Le Silence Blanc nous apprend à « décortiquer les sens de toutes les créatures et de saisir le langage commun ». (Le Silence Blanc p. 167) La mort et les cauchemars enfantent un rire blessant. Ils obligent Choumicha de quitter ses parents, haïr Sidi-Lalla, manger dans les poubelles, se balader avec Tobo, et vomir sur tout qui essaye de la violer comme ils obligent tout enfant abandonné de perdre son enfance. Mais, la mort a donné lieu à cette rencontre bizarre où l’écrivain (Michel Charme) trouve enfin sa muse perdue. A travers le regard d’une enfant, Mokhtar Chaoui critique à sa façon la situation affreuse de l’enfance dans un Maroc voilé.

Dés que le lecteur tombe sur un livre qui porte ce genre de titre, il ne peut pas s’empêcher de le feuilleter, et en général de le lire. On se réjouit à chaque phrase.  On se métamorphose dans la peau des animaux qui parlent tantôt comme des philosophes et tantôt comme des hommes de lettres. Le Silence Blanc est sans nul doute la plus fascinante histoire d’une amitié de cœur et l’esprit entre deux êtres humains si différents et si proches à la fois. C’est surtout une œuvre d’une grande humanité, disait Jean-François Gayrard.

Le romanesque de Mokhtar Chaoui refuse le mensonge, car son écriture est une nécessité, puisque la parole directe compromet ce qu’elle désigne. L’écrivain est toujours responsable de ce qu’il écrit. Il s’engage avec une audace pour accomplir son travail d’écrivain.
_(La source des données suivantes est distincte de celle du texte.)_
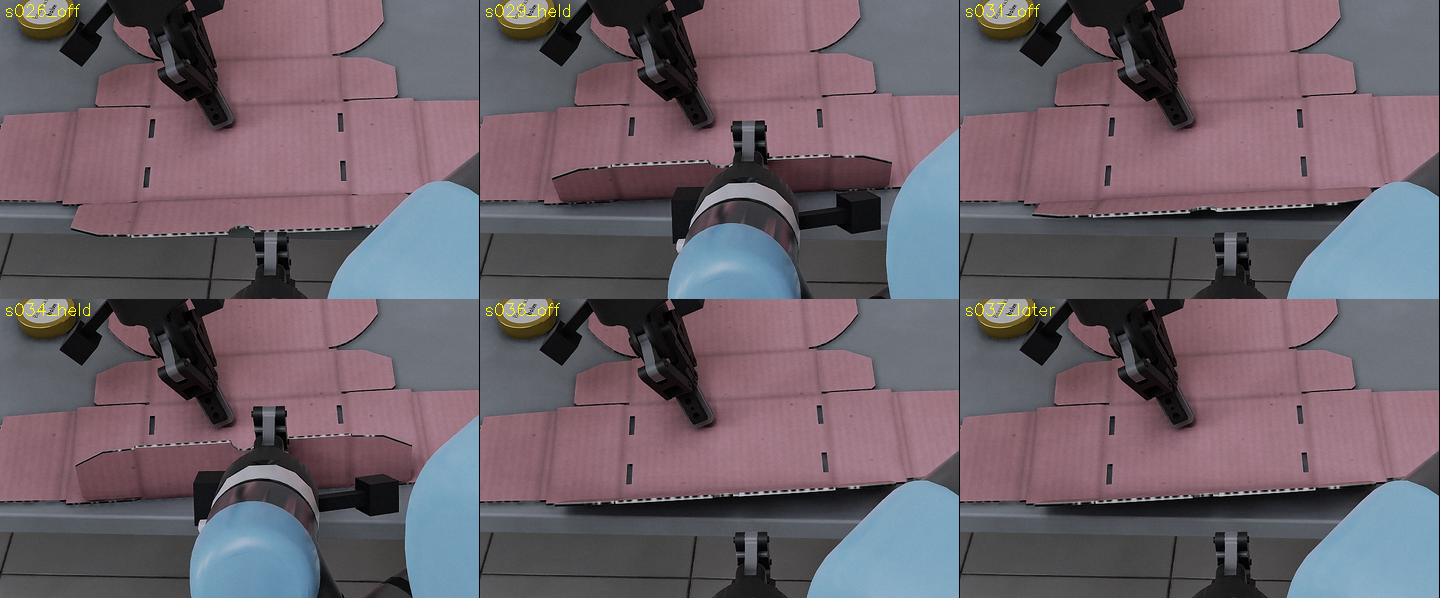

La fiction de son roman joue un rôle d’ouverture et d’ébranlement des réalités avec un style ivre de beauté.

Laisser l’acte de la parole aux animaux est un signe que l’humanité commence à perdre sa sensibilité. En écrivant à la beckettienne, Mokhtar Chaoui déracine l’homme de ses sentiments, invente un nouveau monde où n’importe quel objet peut devenir quelque chose d’important.  Parler à travers un chien, un chat ou à travers une chouette est une stratégie intelligente pour se moquer de la conscience humaine. Tout le texte se construit sur la négation.  Car Le Silence Blanc raconte la mort, les souvenirs d’enfance, le corps et les amours malheureuses de la narratrice. C’est un texte où tout peut renaître. On retrouve là un pan de symbole, celui de la figure animale, si omniprésente chez Chaoui, et qui représente le rêve d’une fraîcheur originelle.

A chaque silence, le vent de la mort souffle froidement entre les lignes. Le texte paraît s’enfoncer dans un océan de pleurs, plonger dans le vide irrespirable. Ce sont là les souffrances d’une enfance, que Chaoui mêle à la echenozienne d’une angoisse et d’une mélancolie discrètes, mais profondes, parvenant à donner du plaisir avec la saveur du vide, avec le goût amer de l’amour perdu. C’est ce qu’on appelle la littérature, sans doute.